When giving or receiving feedback, we assume positive intentions and focus on giving specific examples. Many of our team's peak experiences at PostHog have been receiving direct feedback. Feedback should be acknowledged, but what you do with it is up to you - no one built anything great by committee.

We expect you to pick out the very most important thing you can think of and work on that. Discard plans as you see fit.

We judge your performance based on the impact you deliver overall, no matter what your role.

5. Bias for impact

Proactive people are the most successful at PostHog. Prioritize hard and make sure you focus your energy on what's most valuable for our customers and the company, then take ownership of making it happen.

Today, across many product areas, we deliver the most impact when we move fast and maintain a high bar for quality. It improves retention and accelerates word-of-mouth growth.

In engineering, this means that bias for impact is likely to involve putting more effort into prioritization, scoping out the problem, and designing before implementation. It doesn't mean we aim to spend weeks in slow feedback loops. Instead, we get together and focus all our energy on rapidly understanding the problem and solution upfront.

Solving a small customer support issue quickly to delight them is also highly impactful since we know this is a strong contributor to our word-of-mouth growth.

For other areas of PostHog, this is likely to involve prioritizing and focusing our efforts on bigger bets which we believe can have an outsized impact (e.g. increasing sign-ups, getting a new large enterprise to start paying, increasing our rank on Google, etc.)

6. Talent compounds

Getting into PostHog is a huge challenge. Once you're here, it stays that way. We are extremely demanding of performance.

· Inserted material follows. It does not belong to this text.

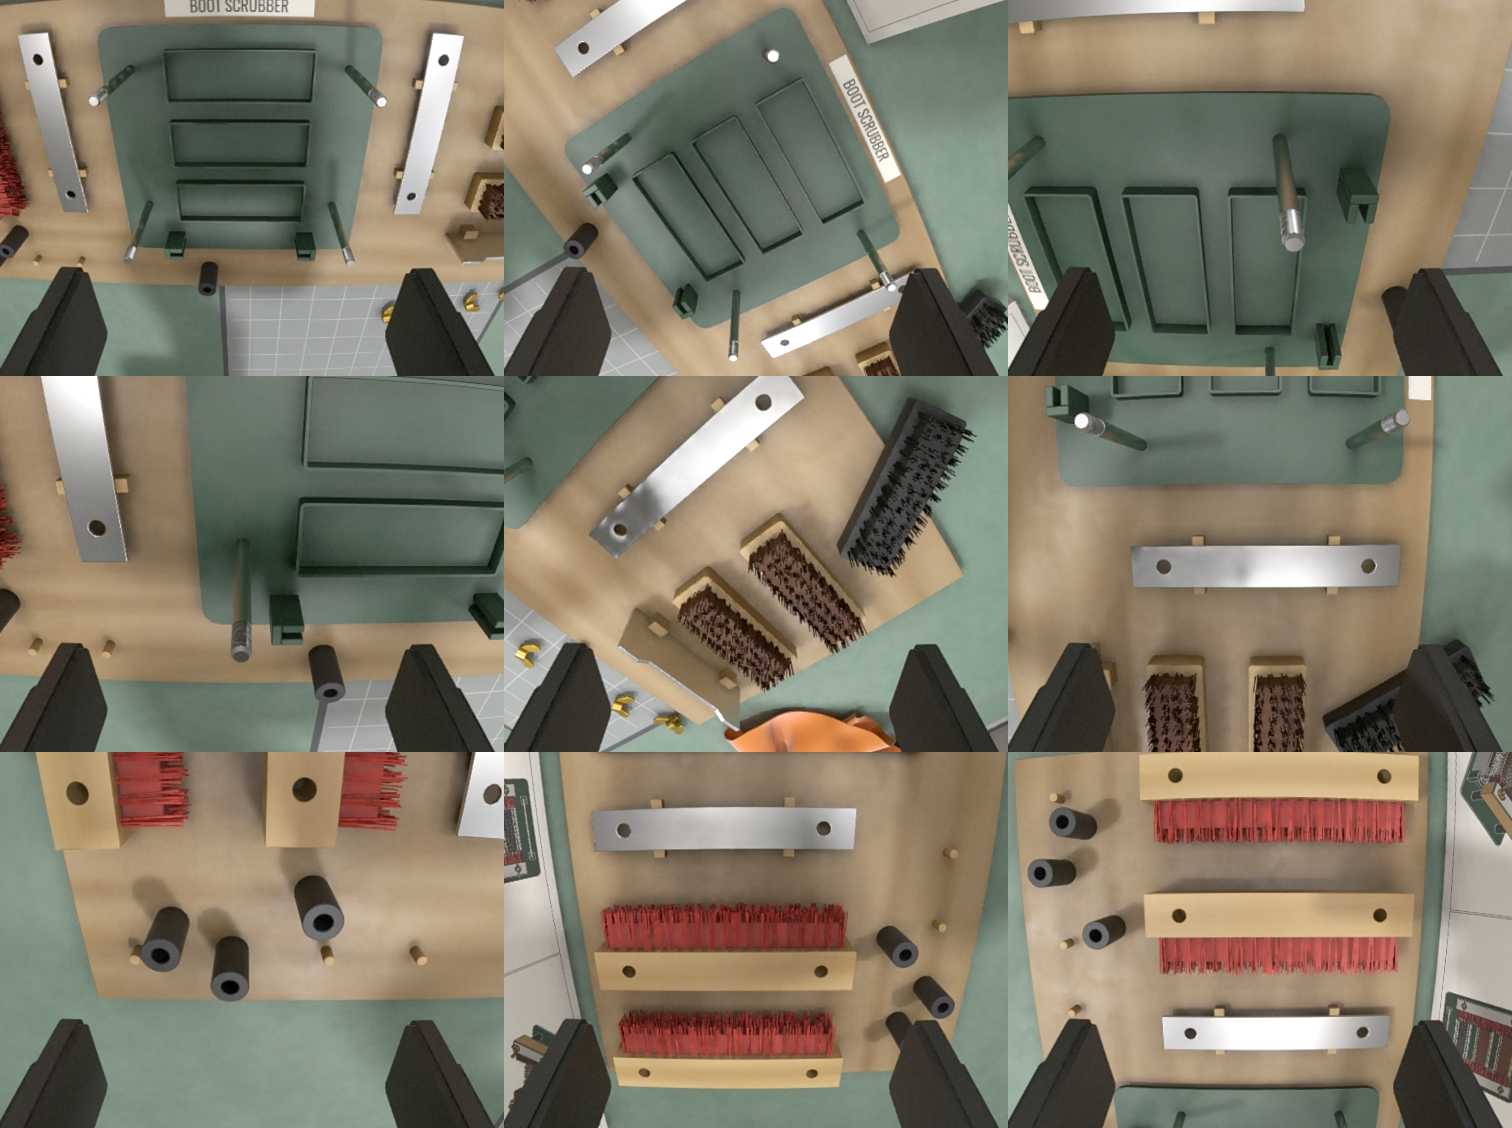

In return, you get to work with others producing the best work of their careers.

We are a team, not a family. This means we have very ambitious goals, compensate generously and transparently, offer exceptional benefits, and do everything we can to provide an environment for you to do your best work.

Often this means everyone, especially managers, getting out of your way. It's also not okay to let your teammates fail. We expect everyone to provide direct feedback to help everyone perform at their best. We pay generous severance if things aren't working out.